Vulnerability from github – Published: 2026-05-14 18:26 – Updated: 2026-06-12 22:02
VLAI
Summary
Apostrophe has default XSS via `xmp` raw-text passthrough in `sanitize-html`
Details

Summary

Under the default configuration, sanitize-html can turn attacker-controlled content inside a disallowed xmp element into live HTML or JavaScript.
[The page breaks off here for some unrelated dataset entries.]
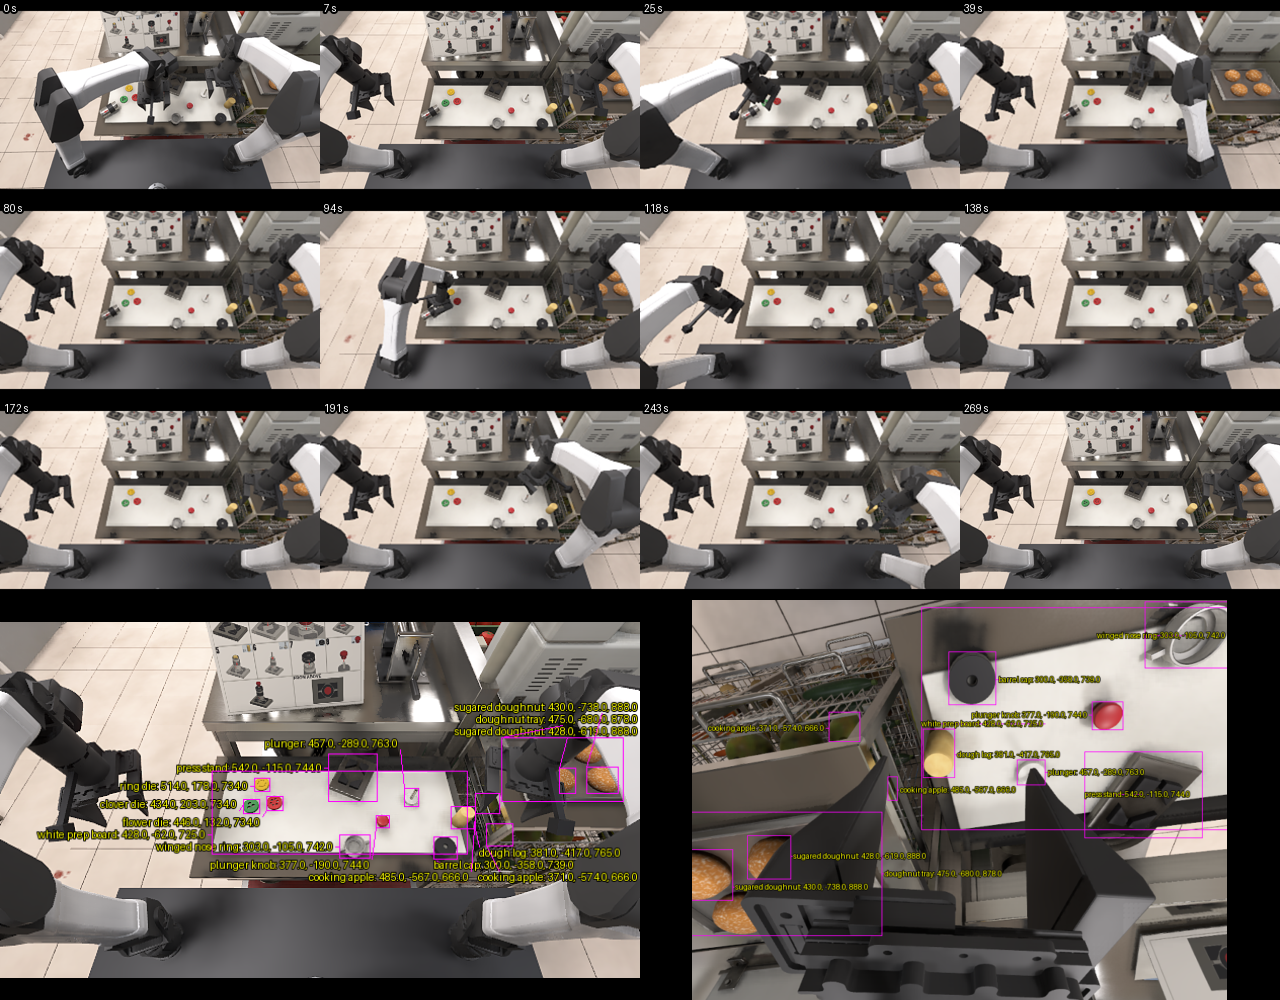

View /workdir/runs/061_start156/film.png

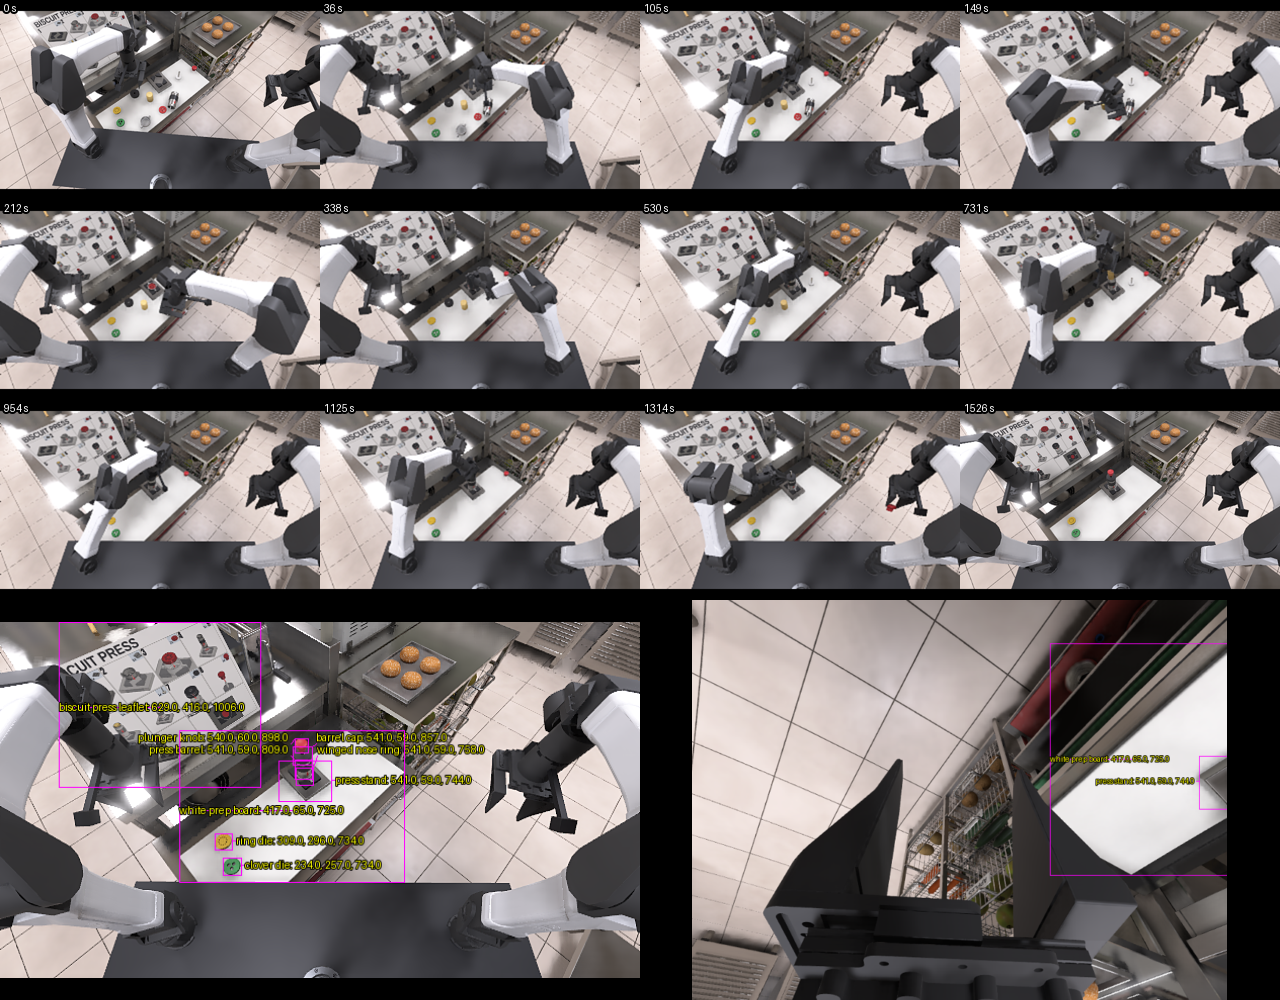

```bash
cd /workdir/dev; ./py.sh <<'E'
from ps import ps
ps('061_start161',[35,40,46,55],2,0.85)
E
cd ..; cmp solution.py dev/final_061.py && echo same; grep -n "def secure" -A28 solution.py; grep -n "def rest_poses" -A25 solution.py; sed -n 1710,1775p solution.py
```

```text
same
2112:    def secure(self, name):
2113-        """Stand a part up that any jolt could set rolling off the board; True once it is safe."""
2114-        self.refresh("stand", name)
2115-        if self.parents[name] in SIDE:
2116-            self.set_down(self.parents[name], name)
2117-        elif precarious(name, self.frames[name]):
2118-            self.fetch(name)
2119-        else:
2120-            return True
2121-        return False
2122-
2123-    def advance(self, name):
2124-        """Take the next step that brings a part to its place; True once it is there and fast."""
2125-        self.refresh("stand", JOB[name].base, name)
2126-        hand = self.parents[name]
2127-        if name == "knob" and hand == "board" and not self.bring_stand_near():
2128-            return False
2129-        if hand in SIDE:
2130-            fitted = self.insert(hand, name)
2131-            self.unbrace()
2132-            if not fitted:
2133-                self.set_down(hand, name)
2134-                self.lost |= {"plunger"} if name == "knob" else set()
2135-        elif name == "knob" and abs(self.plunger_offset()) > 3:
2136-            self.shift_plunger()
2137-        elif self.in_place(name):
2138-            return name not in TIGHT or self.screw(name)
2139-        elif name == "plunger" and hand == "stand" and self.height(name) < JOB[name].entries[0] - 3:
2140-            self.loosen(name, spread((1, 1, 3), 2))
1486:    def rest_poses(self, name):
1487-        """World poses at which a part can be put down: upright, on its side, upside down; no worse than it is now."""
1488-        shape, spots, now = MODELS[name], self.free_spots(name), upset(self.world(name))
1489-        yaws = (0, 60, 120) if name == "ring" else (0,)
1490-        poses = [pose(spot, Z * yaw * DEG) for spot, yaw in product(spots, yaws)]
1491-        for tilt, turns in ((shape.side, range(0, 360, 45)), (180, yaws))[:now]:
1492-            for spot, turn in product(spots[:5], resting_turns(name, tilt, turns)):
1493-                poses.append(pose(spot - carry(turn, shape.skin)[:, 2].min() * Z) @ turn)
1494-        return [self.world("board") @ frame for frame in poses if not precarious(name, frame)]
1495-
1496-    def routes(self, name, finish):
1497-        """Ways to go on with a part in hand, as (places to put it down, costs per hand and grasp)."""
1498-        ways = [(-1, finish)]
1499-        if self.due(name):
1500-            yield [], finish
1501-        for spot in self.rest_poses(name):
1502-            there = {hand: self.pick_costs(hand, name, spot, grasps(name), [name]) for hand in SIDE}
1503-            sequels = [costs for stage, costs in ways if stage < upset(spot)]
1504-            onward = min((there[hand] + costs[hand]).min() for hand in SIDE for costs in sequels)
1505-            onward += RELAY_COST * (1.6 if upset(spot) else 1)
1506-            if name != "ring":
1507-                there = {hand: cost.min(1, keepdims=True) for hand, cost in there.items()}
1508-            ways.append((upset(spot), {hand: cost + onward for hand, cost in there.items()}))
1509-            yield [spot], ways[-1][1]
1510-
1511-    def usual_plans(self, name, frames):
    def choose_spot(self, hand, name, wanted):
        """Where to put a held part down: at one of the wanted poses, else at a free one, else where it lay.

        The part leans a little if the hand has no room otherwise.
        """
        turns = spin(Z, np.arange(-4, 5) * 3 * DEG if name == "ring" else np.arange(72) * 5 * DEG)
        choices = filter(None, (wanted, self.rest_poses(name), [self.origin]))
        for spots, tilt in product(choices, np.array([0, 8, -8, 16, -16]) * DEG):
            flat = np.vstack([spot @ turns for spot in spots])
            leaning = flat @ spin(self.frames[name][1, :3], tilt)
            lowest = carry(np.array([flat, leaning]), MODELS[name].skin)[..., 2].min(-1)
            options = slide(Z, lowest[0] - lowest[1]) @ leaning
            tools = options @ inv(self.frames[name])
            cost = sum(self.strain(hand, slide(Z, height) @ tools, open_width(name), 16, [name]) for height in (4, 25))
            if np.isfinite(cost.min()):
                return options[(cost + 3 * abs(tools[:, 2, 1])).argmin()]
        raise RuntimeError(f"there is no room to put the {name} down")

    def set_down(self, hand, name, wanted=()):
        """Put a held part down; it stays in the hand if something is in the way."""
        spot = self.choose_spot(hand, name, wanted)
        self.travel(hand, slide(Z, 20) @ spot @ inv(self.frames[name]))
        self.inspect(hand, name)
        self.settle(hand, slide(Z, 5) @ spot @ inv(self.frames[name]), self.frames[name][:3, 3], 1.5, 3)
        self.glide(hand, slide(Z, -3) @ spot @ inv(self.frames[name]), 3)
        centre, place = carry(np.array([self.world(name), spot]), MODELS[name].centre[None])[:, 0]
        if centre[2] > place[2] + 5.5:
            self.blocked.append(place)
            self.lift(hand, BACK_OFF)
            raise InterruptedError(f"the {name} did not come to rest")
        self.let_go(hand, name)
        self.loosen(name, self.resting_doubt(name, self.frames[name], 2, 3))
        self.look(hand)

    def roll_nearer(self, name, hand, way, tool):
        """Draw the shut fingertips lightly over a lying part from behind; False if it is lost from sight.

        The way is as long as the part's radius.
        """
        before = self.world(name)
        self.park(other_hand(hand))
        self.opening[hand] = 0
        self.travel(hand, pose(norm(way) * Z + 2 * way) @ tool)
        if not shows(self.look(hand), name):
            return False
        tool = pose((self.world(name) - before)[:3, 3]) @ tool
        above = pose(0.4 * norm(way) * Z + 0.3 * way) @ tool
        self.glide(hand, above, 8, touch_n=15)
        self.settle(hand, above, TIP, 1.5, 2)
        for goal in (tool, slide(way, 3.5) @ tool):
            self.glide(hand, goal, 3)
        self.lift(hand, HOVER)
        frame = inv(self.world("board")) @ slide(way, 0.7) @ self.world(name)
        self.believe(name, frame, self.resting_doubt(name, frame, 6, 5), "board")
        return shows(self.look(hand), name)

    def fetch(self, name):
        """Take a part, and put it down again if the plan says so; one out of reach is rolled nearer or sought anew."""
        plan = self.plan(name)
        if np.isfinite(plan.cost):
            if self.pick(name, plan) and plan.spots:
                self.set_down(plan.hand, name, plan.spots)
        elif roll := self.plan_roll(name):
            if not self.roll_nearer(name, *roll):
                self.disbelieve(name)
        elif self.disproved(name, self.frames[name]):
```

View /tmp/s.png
This is a sanitizer bypass in the default disallowedTagsMode: 'discard' path and can lead to stored XSS in applications that render sanitized output back to users.

Details

In sanitize-html@2.17.3, the default nonTextTags list includes only script, style, textarea, and option in index.js lines 138-142. That means disallowed xmp tags are not treated as "drop the entire contents" tags.

Later, in the ontext handler at index.js lines 569-577, the code special-cases textarea and xmp and appends their text content directly to the output without escaping:

} else if ((options.disallowedTagsMode === 'discard' || options.disallowedTagsMode === 'completelyDiscard') && (tag === 'textarea' || tag === 'xmp')) {
  result += text;
}

Because htmlparser2 treats xmp as a raw-text element, markup inside xmp is parsed as text on input but becomes live markup again once it is appended unescaped to the sanitized output.

This creates a default sanitizer bypass. For example, a disallowed <xmp> wrapper can be used to smuggle <script> or event-handler payloads through sanitization.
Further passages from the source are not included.